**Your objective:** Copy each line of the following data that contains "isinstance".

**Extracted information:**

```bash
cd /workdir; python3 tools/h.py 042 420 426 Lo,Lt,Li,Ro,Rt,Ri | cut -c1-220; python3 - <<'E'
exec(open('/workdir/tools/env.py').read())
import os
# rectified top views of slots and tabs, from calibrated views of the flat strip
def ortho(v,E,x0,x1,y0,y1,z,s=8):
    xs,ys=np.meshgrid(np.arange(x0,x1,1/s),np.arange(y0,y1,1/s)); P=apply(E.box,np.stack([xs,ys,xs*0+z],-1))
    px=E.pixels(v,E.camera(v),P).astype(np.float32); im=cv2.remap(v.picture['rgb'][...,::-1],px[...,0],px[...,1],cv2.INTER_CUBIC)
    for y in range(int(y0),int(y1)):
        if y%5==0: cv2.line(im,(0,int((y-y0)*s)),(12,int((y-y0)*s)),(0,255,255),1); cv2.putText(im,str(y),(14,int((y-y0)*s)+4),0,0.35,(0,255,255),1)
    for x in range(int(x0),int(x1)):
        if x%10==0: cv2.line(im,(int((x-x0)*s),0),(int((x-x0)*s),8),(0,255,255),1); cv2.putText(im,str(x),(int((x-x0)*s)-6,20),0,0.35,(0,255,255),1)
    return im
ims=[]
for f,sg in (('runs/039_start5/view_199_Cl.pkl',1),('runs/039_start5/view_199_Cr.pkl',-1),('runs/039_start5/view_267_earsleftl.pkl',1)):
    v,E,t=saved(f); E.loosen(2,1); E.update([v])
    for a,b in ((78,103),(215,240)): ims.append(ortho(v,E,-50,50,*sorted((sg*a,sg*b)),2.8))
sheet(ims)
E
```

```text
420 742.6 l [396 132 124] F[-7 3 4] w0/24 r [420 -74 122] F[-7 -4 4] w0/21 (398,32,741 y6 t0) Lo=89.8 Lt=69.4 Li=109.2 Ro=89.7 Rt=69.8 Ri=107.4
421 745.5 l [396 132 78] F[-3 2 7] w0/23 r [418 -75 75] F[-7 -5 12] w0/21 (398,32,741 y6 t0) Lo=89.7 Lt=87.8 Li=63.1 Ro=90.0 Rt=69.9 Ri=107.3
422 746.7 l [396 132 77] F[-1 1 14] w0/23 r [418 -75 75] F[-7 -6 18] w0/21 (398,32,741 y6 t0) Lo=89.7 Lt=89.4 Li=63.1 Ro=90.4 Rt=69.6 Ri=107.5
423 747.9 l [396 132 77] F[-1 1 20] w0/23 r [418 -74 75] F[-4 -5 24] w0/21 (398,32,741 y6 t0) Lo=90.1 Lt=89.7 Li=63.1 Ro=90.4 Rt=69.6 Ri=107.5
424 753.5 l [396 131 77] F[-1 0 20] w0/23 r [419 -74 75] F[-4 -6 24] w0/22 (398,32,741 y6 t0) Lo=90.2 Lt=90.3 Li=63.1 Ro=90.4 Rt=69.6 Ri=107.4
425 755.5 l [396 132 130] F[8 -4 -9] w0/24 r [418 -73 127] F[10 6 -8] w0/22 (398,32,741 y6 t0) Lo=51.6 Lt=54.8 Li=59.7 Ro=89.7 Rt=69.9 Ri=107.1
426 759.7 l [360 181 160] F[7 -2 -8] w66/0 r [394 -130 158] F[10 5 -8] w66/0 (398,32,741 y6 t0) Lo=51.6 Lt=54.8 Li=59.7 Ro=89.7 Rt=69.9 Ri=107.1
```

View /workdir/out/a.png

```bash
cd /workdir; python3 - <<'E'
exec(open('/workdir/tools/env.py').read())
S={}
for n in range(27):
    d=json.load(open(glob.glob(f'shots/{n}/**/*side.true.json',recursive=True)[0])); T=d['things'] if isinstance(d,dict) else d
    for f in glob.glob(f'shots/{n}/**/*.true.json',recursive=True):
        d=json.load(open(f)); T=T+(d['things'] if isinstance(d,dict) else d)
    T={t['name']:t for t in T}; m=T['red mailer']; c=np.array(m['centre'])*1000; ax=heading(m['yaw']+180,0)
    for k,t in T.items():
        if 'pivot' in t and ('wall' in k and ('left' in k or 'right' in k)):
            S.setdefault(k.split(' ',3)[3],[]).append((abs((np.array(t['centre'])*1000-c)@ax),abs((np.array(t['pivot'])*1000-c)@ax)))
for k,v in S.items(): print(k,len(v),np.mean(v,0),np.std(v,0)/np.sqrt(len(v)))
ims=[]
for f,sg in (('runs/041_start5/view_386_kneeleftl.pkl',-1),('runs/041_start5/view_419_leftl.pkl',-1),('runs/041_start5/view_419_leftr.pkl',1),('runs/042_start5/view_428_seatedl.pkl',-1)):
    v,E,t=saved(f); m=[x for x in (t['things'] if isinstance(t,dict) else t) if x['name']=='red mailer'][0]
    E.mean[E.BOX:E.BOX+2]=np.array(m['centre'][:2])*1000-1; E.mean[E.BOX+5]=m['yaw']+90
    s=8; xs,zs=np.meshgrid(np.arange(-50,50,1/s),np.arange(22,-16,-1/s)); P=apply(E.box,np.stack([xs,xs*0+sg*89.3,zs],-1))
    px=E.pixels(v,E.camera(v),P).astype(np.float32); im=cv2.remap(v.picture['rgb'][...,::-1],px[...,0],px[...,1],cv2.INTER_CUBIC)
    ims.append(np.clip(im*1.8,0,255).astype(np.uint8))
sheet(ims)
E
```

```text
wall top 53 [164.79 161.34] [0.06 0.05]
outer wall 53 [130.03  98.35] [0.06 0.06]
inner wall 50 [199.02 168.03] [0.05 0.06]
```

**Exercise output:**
    d=json.load(open(glob.glob(f'shots/{n}/**/*side.true.json',recursive=True)[0])); T=d['things'] if isinstance(d,dict) else d
        d=json.load(open(f)); T=T+(d['things'] if isinstance(d,dict) else d)
    v,E,t=saved(f); m=[x for x in (t['things'] if isinstance(t,dict) else t) if x['name']=='red mailer'][0]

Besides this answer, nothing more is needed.